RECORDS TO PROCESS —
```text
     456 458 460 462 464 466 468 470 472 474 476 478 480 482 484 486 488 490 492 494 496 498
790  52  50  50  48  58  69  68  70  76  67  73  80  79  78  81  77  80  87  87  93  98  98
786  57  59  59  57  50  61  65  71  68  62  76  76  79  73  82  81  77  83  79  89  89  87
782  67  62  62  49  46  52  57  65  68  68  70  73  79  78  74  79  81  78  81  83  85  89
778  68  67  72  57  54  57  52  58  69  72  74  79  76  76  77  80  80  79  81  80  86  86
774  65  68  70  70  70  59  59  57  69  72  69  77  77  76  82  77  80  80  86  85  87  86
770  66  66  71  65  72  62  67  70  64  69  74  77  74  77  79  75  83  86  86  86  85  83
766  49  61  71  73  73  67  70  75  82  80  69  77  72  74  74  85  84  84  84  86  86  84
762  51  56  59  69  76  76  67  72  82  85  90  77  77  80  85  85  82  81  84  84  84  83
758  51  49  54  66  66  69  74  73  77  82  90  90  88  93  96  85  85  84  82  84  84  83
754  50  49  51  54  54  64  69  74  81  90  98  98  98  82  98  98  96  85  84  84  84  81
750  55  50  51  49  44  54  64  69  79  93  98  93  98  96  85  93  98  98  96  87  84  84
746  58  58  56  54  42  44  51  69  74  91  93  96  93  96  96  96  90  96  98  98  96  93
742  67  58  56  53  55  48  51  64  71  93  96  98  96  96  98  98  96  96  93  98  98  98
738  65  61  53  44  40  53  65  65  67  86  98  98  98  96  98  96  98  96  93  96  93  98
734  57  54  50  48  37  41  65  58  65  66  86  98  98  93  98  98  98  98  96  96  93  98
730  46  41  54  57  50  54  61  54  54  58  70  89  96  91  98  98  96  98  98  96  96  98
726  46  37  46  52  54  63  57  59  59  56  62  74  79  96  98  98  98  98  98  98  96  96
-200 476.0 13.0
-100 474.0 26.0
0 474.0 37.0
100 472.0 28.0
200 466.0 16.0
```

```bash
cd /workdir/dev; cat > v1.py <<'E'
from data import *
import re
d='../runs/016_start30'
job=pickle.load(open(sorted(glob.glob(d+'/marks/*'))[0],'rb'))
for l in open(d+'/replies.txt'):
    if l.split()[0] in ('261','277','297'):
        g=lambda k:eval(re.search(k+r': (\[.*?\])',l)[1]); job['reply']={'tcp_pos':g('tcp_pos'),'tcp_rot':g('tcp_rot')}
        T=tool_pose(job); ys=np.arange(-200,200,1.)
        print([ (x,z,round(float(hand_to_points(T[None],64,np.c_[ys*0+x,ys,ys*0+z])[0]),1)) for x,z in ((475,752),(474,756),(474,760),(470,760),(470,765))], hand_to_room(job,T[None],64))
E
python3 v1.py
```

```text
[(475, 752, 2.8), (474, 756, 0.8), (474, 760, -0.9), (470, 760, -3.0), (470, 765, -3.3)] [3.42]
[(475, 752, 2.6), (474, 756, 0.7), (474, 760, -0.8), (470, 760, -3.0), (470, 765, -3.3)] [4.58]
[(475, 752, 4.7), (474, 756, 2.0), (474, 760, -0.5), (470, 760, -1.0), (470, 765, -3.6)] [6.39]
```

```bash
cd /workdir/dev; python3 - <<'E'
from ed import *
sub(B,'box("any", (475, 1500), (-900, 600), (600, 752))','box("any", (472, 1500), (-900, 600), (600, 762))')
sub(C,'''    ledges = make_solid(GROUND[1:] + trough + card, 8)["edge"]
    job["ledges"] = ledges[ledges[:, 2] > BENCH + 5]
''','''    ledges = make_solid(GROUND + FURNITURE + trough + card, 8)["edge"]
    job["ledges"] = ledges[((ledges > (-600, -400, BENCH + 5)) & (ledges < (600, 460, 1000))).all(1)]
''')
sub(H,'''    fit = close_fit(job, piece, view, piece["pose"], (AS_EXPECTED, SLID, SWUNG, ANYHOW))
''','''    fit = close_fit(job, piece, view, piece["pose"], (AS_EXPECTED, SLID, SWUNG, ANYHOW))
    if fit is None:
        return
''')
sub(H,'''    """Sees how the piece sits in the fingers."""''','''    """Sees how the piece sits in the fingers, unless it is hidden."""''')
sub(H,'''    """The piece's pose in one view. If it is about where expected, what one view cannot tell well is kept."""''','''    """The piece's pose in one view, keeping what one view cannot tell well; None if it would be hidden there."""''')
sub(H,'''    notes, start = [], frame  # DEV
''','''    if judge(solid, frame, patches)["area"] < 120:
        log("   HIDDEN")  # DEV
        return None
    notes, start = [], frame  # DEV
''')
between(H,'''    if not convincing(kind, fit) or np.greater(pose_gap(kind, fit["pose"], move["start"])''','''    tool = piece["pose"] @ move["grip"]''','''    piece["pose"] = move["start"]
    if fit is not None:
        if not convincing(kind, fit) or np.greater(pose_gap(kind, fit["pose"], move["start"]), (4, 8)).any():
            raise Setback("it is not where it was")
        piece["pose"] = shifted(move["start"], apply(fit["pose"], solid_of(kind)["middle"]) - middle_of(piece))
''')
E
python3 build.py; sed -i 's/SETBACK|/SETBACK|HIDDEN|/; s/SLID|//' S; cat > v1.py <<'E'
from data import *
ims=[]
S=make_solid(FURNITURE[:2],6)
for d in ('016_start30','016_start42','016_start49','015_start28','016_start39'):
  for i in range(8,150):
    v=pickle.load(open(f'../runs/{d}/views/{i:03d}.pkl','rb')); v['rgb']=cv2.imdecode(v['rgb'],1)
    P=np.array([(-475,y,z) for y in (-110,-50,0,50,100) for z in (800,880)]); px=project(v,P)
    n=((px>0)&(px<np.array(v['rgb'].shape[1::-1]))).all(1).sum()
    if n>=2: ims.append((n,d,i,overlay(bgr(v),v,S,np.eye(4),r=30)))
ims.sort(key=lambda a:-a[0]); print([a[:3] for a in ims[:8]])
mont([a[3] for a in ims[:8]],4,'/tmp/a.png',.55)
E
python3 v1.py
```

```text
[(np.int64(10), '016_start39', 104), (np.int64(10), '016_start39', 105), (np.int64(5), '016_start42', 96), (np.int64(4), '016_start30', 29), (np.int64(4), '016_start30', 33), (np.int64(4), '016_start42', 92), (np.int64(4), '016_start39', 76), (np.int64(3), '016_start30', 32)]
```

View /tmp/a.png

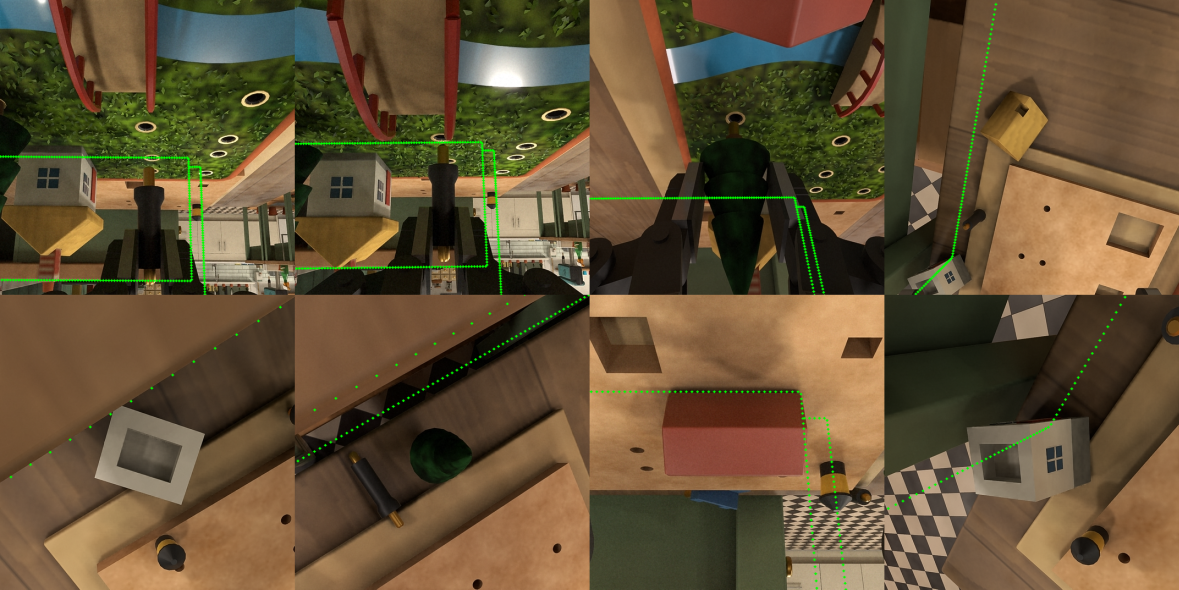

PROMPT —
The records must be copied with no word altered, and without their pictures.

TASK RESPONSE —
```text
     456 458 460 462 464 466 468 470 472 474 476 478 480 482 484 486 488 490 492 494 496 498
790  52  50  50  48  58  69  68  70  76  67  73  80  79  78  81  77  80  87  87  93  98  98
786  57  59  59  57  50  61  65  71  68  62  76  76  79  73  82  81  77  83  79  89  89  87
782  67  62  62  49  46  52  57  65  68  68  70  73  79  78  74  79  81  78  81  83  85  89
778  68  67  72  57  54  57  52  58  69  72  74  79  76  76  77  80  80  79  81  80  86  86
774  65  68  70  70  70  59  59  57  69  72  69  77  77  76  82  77  80  80  86  85  87  86
770  66  66  71  65  72  62  67  70  64  69  74  77  74  77  79  75  83  86  86  86  85  83
766  49  61  71  73  73  67  70  75  82  80  69  77  72  74  74  85  84  84  84  86  86  84
762  51  56  59  69  76  76  67  72  82  85  90  77  77  80  85  85  82  81  84  84  84  83
758  51  49  54  66  66  69  74  73  77  82  90  90  88  93  96  85  85  84  82  84  84  83
754  50  49  51  54  54  64  69  74  81  90  98  98  98  82  98  98  96  85  84  84  84  81
750  55  50  51  49  44  54  64  69  79  93  98  93  98  96  85  93  98  98  96  87  84  84
746  58  58  56  54  42  44  51  69  74  91  93  96  93  96  96  96  90  96  98  98  96  93
742  67  58  56  53  55  48  51  64  71  93  96  98  96  96  98  98  96  96  93  98  98  98
738  65  61  53  44  40  53  65  65  67  86  98  98  98  96  98  96  98  96  93  96  93  98
734  57  54  50  48  37  41  65  58  65  66  86  98  98  93  98  98  98  98  96  96  93  98
730  46  41  54  57  50  54  61  54  54  58  70  89  96  91  98  98  96  98  98  96  96  98
726  46  37  46  52  54  63  57  59  59  56  62  74  79  96  98  98  98  98  98  98  96  96
-200 476.0 13.0
-100 474.0 26.0
0 474.0 37.0
100 472.0 28.0
200 466.0 16.0
```

```bash
cd /workdir/dev; cat > v1.py <<'E'
from data import *
import re
d='../runs/016_start30'
job=pickle.load(open(sorted(glob.glob(d+'/marks/*'))[0],'rb'))
for l in open(d+'/replies.txt'):
    if l.split()[0] in ('261','277','297'):
        g=lambda k:eval(re.search(k+r': (\[.*?\])',l)[1]); job['reply']={'tcp_pos':g('tcp_pos'),'tcp_rot':g('tcp_rot')}
        T=tool_pose(job); ys=np.arange(-200,200,1.)
        print([ (x,z,round(float(hand_to_points(T[None],64,np.c_[ys*0+x,ys,ys*0+z])[0]),1)) for x,z in ((475,752),(474,756),(474,760),(470,760),(470,765))], hand_to_room(job,T[None],64))
E
python3 v1.py
```

```text
[(475, 752, 2.8), (474, 756, 0.8), (474, 760, -0.9), (470, 760, -3.0), (470, 765, -3.3)] [3.42]
[(475, 752, 2.6), (474, 756, 0.7), (474, 760, -0.8), (470, 760, -3.0), (470, 765, -3.3)] [4.58]
[(475, 752, 4.7), (474, 756, 2.0), (474, 760, -0.5), (470, 760, -1.0), (470, 765, -3.6)] [6.39]
```

```bash
cd /workdir/dev; python3 - <<'E'
from ed import *
sub(B,'box("any", (475, 1500), (-900, 600), (600, 752))','box("any", (472, 1500), (-900, 600), (600, 762))')
sub(C,'''    ledges = make_solid(GROUND[1:] + trough + card, 8)["edge"]
    job["ledges"] = ledges[ledges[:, 2] > BENCH + 5]
''','''    ledges = make_solid(GROUND + FURNITURE + trough + card, 8)["edge"]
    job["ledges"] = ledges[((ledges > (-600, -400, BENCH + 5)) & (ledges < (600, 460, 1000))).all(1)]
''')
sub(H,'''    fit = close_fit(job, piece, view, piece["pose"], (AS_EXPECTED, SLID, SWUNG, ANYHOW))
''','''    fit = close_fit(job, piece, view, piece["pose"], (AS_EXPECTED, SLID, SWUNG, ANYHOW))
    if fit is None:
        return
''')
sub(H,'''    """Sees how the piece sits in the fingers."""''','''    """Sees how the piece sits in the fingers, unless it is hidden."""''')
sub(H,'''    """The piece's pose in one view. If it is about where expected, what one view cannot tell well is kept."""''','''    """The piece's pose in one view, keeping what one view cannot tell well; None if it would be hidden there."""''')
sub(H,'''    notes, start = [], frame  # DEV
''','''    if judge(solid, frame, patches)["area"] < 120:
        log("   HIDDEN")  # DEV
        return None
    notes, start = [], frame  # DEV
''')
between(H,'''    if not convincing(kind, fit) or np.greater(pose_gap(kind, fit["pose"], move["start"])''','''    tool = piece["pose"] @ move["grip"]''','''    piece["pose"] = move["start"]
    if fit is not None:
        if not convincing(kind, fit) or np.greater(pose_gap(kind, fit["pose"], move["start"]), (4, 8)).any():
            raise Setback("it is not where it was")
        piece["pose"] = shifted(move["start"], apply(fit["pose"], solid_of(kind)["middle"]) - middle_of(piece))
''')
E
python3 build.py; sed -i 's/SETBACK|/SETBACK|HIDDEN|/; s/SLID|//' S; cat > v1.py <<'E'
from data import *
ims=[]
S=make_solid(FURNITURE[:2],6)
for d in ('016_start30','016_start42','016_start49','015_start28','016_start39'):
  for i in range(8,150):
    v=pickle.load(open(f'../runs/{d}/views/{i:03d}.pkl','rb')); v['rgb']=cv2.imdecode(v['rgb'],1)
    P=np.array([(-475,y,z) for y in (-110,-50,0,50,100) for z in (800,880)]); px=project(v,P)
    n=((px>0)&(px<np.array(v['rgb'].shape[1::-1]))).all(1).sum()
    if n>=2: ims.append((n,d,i,overlay(bgr(v),v,S,np.eye(4),r=30)))
ims.sort(key=lambda a:-a[0]); print([a[:3] for a in ims[:8]])
mont([a[3] for a in ims[:8]],4,'/tmp/a.png',.55)
E
python3 v1.py
```

```text
[(np.int64(10), '016_start39', 104), (np.int64(10), '016_start39', 105), (np.int64(5), '016_start42', 96), (np.int64(4), '016_start30', 29), (np.int64(4), '016_start30', 33), (np.int64(4), '016_start42', 92), (np.int64(4), '016_start39', 76), (np.int64(3), '016_start30', 32)]
```

View /tmp/a.png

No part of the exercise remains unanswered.